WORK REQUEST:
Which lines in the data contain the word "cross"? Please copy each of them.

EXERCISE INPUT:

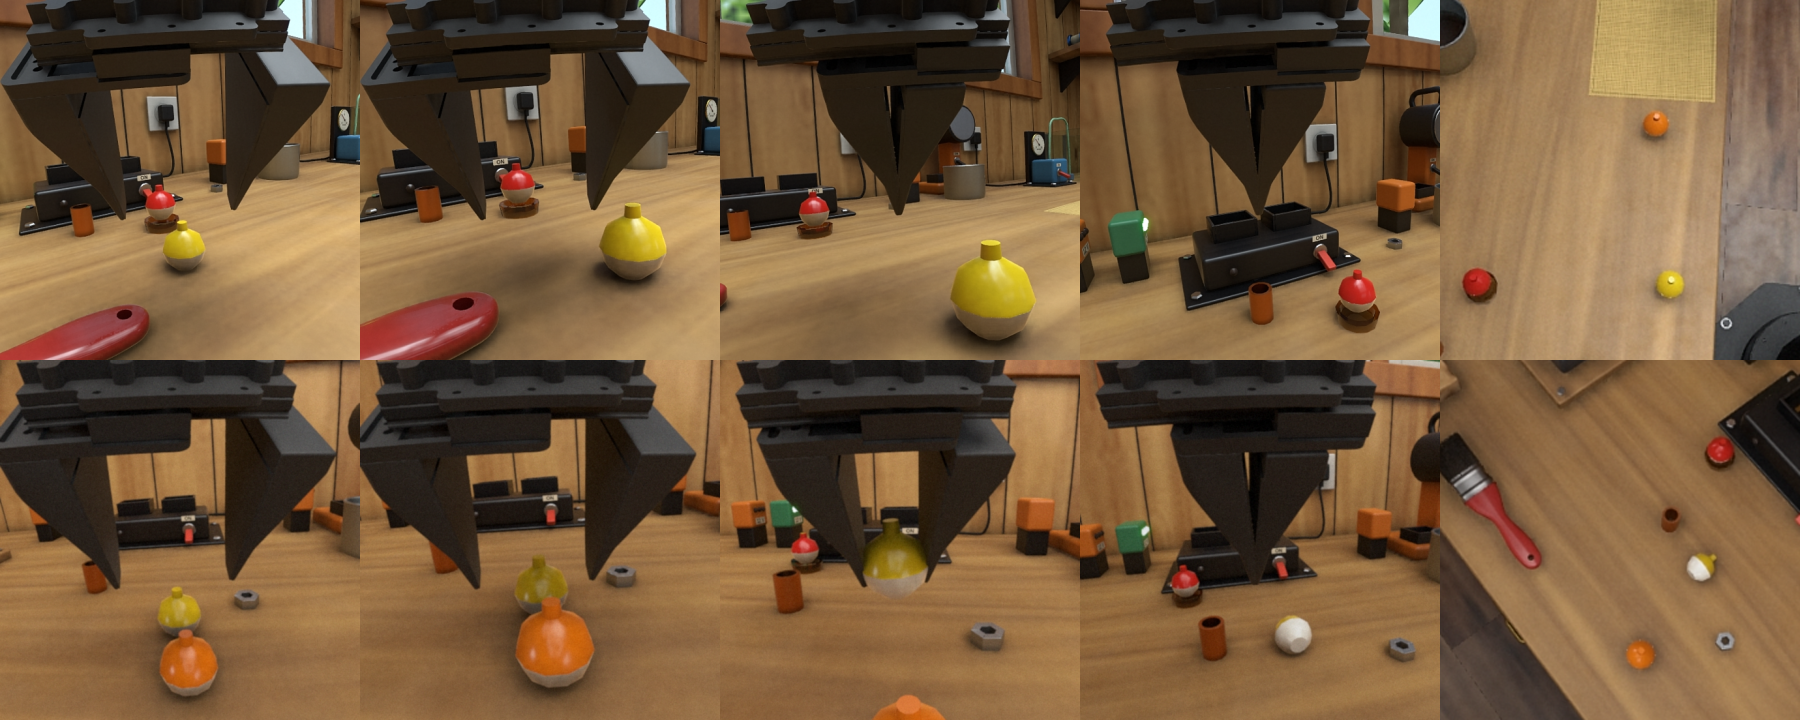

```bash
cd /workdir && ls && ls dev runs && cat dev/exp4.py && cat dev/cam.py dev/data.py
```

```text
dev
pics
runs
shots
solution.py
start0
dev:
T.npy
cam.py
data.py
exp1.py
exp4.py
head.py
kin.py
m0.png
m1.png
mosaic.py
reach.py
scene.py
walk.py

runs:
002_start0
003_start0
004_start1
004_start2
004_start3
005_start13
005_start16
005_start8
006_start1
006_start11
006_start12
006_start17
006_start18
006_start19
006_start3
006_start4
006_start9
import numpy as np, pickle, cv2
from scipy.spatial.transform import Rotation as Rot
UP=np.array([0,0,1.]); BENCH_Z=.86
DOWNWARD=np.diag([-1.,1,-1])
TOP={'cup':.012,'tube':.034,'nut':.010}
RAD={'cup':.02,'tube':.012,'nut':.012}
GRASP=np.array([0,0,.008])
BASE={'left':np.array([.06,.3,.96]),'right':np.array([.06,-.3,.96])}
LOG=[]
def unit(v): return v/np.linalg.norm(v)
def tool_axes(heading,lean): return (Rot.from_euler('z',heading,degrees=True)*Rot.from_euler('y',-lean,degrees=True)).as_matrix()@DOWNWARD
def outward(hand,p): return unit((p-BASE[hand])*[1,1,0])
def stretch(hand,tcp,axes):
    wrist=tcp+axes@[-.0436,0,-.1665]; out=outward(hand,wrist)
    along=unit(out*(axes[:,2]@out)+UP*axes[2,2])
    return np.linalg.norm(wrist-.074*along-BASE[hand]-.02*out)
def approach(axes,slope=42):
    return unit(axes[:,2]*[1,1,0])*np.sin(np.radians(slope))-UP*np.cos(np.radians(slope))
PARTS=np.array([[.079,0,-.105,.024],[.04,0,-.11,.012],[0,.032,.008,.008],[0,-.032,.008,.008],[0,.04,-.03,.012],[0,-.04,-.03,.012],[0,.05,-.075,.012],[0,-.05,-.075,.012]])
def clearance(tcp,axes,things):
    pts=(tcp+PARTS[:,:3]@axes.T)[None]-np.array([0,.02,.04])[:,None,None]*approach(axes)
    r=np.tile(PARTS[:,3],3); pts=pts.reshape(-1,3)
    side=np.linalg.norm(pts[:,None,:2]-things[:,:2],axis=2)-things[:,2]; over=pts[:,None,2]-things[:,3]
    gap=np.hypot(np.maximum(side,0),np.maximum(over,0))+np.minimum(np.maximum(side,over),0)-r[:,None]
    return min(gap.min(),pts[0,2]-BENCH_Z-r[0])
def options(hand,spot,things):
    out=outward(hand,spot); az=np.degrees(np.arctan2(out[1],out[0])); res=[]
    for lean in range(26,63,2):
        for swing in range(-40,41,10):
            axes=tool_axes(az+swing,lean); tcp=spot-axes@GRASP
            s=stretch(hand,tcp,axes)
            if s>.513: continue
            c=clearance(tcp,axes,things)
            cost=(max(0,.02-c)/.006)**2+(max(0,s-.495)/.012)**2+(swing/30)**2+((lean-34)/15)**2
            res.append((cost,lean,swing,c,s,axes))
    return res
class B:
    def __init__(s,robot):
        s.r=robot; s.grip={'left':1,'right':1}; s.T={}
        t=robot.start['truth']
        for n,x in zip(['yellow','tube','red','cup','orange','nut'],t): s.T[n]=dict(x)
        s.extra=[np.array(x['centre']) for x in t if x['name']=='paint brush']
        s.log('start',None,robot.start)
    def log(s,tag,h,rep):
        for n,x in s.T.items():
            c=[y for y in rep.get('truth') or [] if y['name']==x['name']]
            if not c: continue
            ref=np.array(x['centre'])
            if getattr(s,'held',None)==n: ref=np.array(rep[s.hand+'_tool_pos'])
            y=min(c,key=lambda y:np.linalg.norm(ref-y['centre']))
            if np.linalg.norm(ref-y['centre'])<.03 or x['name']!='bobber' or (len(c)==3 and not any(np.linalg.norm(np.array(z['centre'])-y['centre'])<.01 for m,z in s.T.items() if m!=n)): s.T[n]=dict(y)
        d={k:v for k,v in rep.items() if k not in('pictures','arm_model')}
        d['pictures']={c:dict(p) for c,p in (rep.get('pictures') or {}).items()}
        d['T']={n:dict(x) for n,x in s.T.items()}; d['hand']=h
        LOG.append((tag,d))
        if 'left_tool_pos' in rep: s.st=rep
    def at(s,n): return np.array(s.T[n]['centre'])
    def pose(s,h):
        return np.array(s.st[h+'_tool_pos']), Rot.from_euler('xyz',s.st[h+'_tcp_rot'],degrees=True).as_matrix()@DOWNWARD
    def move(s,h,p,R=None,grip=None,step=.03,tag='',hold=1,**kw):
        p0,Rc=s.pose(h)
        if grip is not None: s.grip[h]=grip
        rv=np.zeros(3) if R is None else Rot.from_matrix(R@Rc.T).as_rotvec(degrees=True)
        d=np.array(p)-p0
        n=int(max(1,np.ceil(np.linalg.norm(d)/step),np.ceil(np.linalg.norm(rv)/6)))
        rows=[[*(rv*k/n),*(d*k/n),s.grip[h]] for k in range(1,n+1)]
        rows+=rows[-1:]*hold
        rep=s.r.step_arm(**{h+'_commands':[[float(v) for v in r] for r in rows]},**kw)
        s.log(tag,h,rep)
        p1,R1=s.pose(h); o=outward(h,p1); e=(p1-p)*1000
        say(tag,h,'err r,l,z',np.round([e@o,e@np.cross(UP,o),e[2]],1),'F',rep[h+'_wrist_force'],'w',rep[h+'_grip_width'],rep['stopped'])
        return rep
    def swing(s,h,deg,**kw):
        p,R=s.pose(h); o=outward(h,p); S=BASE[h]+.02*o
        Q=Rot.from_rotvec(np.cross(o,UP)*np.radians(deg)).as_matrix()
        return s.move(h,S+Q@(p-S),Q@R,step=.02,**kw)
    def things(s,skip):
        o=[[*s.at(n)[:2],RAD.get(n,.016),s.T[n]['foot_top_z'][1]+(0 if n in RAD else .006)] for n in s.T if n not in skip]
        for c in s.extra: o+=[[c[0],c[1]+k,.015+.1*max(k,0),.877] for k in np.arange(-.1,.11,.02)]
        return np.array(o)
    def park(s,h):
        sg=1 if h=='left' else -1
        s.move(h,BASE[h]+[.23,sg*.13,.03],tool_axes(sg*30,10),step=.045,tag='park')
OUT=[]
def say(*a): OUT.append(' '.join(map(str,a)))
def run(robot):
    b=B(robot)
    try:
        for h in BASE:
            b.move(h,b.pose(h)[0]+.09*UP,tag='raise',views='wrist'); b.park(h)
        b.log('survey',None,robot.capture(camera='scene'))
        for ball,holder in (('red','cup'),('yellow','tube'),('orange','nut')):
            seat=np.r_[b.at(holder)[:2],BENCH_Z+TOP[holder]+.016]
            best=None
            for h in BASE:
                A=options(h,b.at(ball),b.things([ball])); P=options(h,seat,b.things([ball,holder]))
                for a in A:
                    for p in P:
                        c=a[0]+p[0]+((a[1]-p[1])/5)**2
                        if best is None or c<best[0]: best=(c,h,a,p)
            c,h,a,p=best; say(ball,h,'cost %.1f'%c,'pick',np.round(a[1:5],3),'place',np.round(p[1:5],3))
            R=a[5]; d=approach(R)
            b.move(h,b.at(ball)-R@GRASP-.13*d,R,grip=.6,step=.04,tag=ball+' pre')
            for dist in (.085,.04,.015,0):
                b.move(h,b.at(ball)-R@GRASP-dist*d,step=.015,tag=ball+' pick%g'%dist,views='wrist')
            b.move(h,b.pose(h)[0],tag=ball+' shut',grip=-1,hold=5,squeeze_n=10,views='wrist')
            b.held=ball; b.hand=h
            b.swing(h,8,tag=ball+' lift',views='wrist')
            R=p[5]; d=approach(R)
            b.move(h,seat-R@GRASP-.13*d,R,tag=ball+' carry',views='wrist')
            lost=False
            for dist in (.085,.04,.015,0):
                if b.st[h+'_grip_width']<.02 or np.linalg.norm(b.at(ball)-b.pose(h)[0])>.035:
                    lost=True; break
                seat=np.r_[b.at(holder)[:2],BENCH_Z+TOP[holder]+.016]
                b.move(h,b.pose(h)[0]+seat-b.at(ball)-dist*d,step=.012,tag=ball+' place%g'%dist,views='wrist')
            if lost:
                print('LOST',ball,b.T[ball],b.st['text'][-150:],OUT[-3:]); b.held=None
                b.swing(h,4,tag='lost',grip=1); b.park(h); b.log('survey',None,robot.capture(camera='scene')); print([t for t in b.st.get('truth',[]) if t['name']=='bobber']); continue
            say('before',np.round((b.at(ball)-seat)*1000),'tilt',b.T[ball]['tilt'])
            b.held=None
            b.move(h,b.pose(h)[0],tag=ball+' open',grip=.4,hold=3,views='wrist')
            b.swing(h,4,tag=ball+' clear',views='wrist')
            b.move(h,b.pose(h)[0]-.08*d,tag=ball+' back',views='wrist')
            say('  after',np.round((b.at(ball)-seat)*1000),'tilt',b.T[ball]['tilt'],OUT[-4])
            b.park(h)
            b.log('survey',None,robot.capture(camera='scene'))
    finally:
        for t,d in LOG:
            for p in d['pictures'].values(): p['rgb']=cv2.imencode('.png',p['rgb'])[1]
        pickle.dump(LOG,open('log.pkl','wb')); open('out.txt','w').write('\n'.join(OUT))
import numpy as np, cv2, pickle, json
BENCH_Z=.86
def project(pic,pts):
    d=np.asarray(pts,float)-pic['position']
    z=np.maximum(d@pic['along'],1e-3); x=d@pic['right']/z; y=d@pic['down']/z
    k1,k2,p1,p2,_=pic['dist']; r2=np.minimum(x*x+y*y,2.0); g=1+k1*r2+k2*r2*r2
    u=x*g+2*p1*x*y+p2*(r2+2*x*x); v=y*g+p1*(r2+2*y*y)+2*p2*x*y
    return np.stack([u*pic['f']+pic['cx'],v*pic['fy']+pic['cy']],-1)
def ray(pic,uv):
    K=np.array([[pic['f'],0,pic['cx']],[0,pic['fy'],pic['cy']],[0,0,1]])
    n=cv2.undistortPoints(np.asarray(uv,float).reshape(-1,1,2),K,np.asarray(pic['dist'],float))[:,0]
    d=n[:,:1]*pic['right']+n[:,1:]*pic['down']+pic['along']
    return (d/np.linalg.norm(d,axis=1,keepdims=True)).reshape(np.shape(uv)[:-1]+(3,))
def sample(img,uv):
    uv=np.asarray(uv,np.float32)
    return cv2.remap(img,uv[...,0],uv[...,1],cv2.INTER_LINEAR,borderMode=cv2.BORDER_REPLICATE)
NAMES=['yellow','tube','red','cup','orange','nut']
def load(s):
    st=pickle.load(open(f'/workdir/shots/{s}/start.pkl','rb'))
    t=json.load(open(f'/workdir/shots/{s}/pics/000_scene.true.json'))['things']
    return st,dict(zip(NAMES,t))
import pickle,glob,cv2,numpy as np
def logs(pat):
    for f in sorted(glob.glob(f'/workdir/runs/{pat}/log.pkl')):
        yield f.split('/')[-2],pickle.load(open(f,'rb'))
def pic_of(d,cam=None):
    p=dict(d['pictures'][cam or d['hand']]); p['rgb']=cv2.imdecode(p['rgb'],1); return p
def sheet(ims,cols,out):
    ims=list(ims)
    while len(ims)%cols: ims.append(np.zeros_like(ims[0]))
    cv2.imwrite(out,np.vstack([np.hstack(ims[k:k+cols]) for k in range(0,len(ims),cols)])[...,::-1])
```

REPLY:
        say(tag,h,'err r,l,z',np.round([e@o,e@np.cross(UP,o),e[2]],1),'F',rep[h+'_wrist_force'],'w',rep[h+'_grip_width'],rep['stopped'])
        Q=Rot.from_rotvec(np.cross(o,UP)*np.radians(deg)).as_matrix()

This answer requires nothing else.